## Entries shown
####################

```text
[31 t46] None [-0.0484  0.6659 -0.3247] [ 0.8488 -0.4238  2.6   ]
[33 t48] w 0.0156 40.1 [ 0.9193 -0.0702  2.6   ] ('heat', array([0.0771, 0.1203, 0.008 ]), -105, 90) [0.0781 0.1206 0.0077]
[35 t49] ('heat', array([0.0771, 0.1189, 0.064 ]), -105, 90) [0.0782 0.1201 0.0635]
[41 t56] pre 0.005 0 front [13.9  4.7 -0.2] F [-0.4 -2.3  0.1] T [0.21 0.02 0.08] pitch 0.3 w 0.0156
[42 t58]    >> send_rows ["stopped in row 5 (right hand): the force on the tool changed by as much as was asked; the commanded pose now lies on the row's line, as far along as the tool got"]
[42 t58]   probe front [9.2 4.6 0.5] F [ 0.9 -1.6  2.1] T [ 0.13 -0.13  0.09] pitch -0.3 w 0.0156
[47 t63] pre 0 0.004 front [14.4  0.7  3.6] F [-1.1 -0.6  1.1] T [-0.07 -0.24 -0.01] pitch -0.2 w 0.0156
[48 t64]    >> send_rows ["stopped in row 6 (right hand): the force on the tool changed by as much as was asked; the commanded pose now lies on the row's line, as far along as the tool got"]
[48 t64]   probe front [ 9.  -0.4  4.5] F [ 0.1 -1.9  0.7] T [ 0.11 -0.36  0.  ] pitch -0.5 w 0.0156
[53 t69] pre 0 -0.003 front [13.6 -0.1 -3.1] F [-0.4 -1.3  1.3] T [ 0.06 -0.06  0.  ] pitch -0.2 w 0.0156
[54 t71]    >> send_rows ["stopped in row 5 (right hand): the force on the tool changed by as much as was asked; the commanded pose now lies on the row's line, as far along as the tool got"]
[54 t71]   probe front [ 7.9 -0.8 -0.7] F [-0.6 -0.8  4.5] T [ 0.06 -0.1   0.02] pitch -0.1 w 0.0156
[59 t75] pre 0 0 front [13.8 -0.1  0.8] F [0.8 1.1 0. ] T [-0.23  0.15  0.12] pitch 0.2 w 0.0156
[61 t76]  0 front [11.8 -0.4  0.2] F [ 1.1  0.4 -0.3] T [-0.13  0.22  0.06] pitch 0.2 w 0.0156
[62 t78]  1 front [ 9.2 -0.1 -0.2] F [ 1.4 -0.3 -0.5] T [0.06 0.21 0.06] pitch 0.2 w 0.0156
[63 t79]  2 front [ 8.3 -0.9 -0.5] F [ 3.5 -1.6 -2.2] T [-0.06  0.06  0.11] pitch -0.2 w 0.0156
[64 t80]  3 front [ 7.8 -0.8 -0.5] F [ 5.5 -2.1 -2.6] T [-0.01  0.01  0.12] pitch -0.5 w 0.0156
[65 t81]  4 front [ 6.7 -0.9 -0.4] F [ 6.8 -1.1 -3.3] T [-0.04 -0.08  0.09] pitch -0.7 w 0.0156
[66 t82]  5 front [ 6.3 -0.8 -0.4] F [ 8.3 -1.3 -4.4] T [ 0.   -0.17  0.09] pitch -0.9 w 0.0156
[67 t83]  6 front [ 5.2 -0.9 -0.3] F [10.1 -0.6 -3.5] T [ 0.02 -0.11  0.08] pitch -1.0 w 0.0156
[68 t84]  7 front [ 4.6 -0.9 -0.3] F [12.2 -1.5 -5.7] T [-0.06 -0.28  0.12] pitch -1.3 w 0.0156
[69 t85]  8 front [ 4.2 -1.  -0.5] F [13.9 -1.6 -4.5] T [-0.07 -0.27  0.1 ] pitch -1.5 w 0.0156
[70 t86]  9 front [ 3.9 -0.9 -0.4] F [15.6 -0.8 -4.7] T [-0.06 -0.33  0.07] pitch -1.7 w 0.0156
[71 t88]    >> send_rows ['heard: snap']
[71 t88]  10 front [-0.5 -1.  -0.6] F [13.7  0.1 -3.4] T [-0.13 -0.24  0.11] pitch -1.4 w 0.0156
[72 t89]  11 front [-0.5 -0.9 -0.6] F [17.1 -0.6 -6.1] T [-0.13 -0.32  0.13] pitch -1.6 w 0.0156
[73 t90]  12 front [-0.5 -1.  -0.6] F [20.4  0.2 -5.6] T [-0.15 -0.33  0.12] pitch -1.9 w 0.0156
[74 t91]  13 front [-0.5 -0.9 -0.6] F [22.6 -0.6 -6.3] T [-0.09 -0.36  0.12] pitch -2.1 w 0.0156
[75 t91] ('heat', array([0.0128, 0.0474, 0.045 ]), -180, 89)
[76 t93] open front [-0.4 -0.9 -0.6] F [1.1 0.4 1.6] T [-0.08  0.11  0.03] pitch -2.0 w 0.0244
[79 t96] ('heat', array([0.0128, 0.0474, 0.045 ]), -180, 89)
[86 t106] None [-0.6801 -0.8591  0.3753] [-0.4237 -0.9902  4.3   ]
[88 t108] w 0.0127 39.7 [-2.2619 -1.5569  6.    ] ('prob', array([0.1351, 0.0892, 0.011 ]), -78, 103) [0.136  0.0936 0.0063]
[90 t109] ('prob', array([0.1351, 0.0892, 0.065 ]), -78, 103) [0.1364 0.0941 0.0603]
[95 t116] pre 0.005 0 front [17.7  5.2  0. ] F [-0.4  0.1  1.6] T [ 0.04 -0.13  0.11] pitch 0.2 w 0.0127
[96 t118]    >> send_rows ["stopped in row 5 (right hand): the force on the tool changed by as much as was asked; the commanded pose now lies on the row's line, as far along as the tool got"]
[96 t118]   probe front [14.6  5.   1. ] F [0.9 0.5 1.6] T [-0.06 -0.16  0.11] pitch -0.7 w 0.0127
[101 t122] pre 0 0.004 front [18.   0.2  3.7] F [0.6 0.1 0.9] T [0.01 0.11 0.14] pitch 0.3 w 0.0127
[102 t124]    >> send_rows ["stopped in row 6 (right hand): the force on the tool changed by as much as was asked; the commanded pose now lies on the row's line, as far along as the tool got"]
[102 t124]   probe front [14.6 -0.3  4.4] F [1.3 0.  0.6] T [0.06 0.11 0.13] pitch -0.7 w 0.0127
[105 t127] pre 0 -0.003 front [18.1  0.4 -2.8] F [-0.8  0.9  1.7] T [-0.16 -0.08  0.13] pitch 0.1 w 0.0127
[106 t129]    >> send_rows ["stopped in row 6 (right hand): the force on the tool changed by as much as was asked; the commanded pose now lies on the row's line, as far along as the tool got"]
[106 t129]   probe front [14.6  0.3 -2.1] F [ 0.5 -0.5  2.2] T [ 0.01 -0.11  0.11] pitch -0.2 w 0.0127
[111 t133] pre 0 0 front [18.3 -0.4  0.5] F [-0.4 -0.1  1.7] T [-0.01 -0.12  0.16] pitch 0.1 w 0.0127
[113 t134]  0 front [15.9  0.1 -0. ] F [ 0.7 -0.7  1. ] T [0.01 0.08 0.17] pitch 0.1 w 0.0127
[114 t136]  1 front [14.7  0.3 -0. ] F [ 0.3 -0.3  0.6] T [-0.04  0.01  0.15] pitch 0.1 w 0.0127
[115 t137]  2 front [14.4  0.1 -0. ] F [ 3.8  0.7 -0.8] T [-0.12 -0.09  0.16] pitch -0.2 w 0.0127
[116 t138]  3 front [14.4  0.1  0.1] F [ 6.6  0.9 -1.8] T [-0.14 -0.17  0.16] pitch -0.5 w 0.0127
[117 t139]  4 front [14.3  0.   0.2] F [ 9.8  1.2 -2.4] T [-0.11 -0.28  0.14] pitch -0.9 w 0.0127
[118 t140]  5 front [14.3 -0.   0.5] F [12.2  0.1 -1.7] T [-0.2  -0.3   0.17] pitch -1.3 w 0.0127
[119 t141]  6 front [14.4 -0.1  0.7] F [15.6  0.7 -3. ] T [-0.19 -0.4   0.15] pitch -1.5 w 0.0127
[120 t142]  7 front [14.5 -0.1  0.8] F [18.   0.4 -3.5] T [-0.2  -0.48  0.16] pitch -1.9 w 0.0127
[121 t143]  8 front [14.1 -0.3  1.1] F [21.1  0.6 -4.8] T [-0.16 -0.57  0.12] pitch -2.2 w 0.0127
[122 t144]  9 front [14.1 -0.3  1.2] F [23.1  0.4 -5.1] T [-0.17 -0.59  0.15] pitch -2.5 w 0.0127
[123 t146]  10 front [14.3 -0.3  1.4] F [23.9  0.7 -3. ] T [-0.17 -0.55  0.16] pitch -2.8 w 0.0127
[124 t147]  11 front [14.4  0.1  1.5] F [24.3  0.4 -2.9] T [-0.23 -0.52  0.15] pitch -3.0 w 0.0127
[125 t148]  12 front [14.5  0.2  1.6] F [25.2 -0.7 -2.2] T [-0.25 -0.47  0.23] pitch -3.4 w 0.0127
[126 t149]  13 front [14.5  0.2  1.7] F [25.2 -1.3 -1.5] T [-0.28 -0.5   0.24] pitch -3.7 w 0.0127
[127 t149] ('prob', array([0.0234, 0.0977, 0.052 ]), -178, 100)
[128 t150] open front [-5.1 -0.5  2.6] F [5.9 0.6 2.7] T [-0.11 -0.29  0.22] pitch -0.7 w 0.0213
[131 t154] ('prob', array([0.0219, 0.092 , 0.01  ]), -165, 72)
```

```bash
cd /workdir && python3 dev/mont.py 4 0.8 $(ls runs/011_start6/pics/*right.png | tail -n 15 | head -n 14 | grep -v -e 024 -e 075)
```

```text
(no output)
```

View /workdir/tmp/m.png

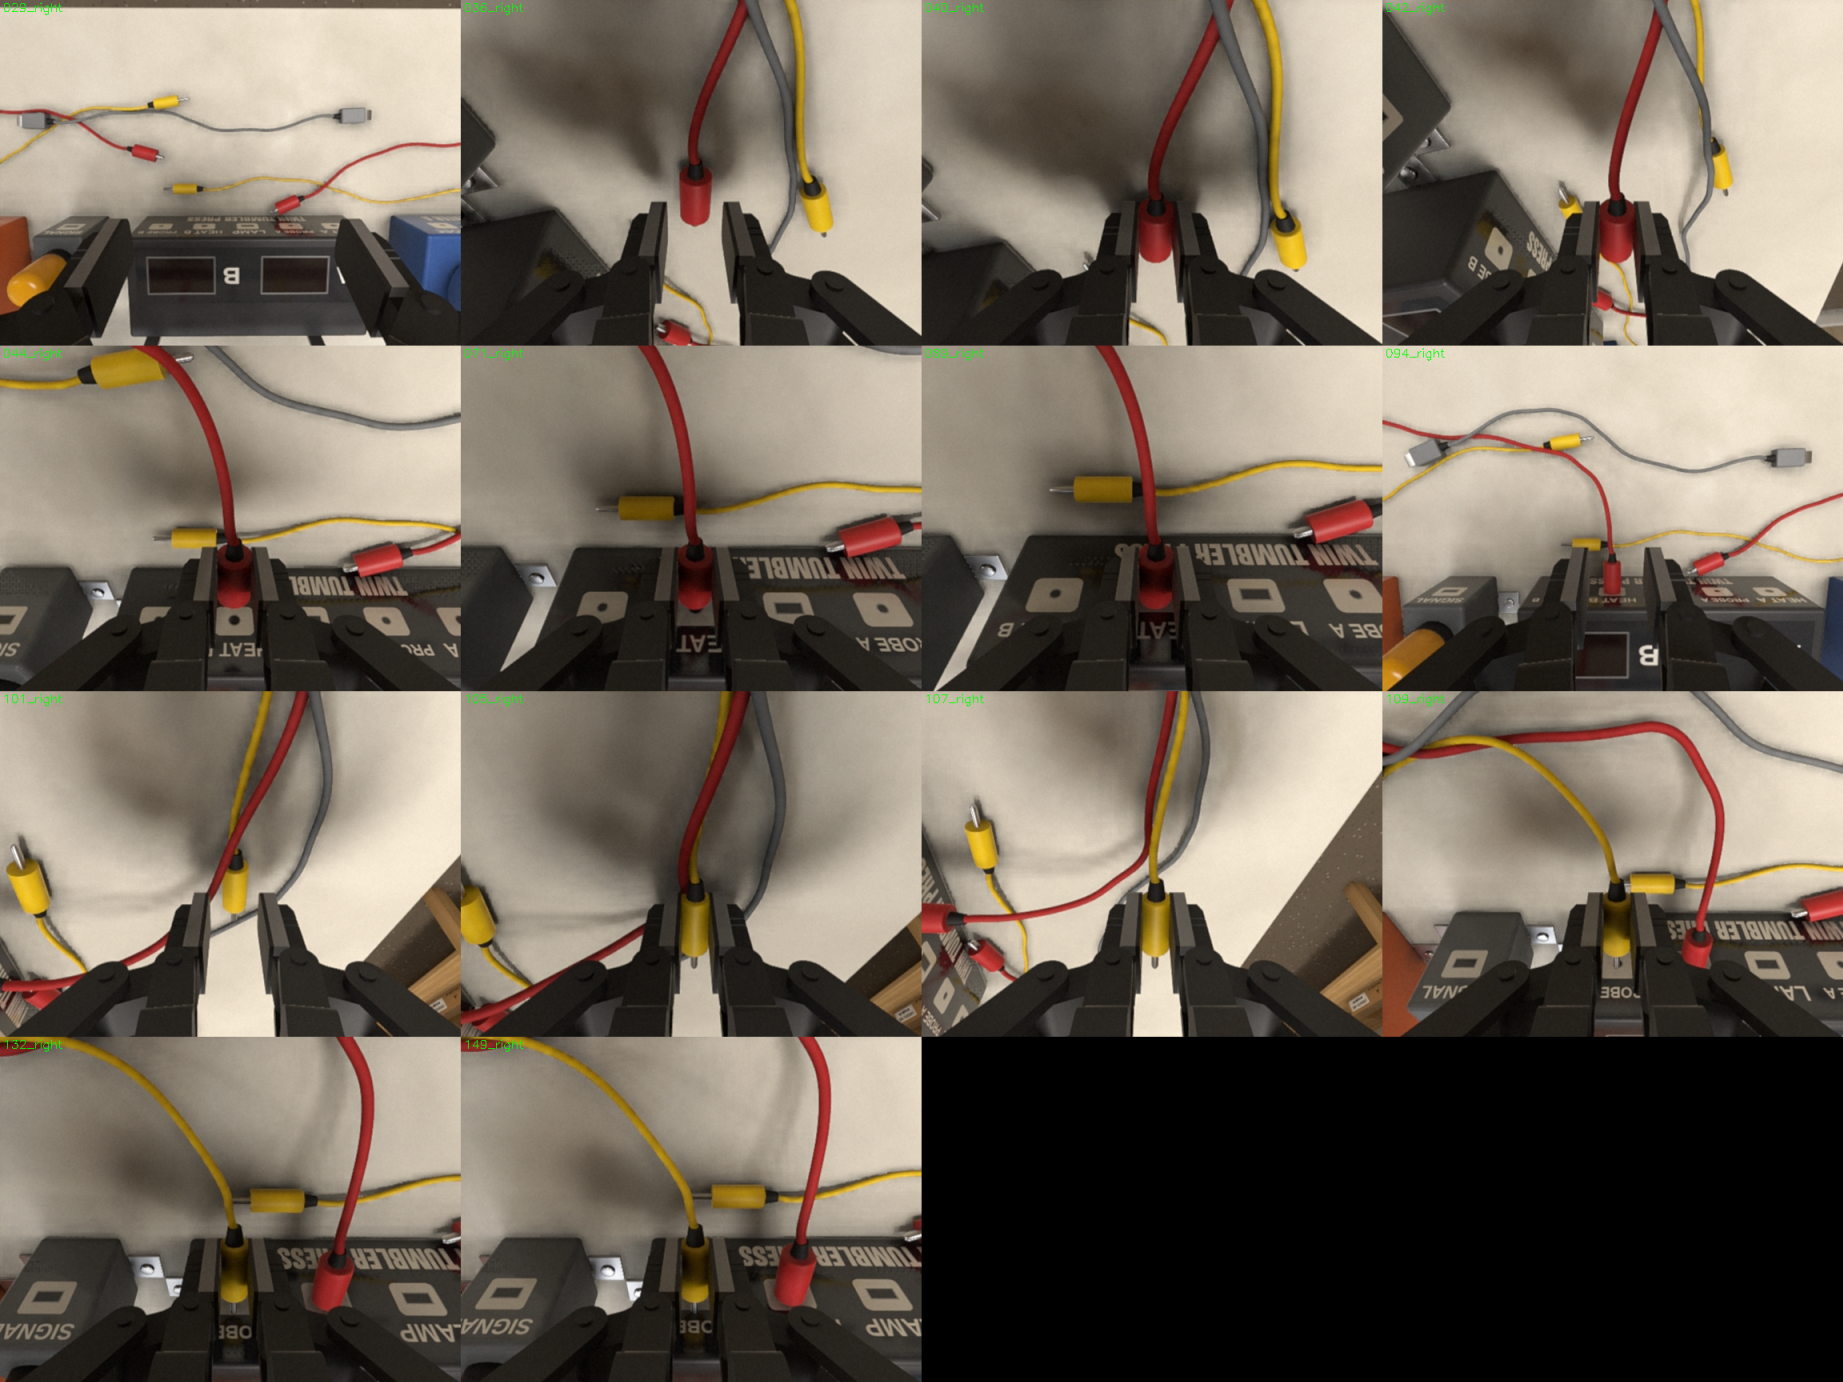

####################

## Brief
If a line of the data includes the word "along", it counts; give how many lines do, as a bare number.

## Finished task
6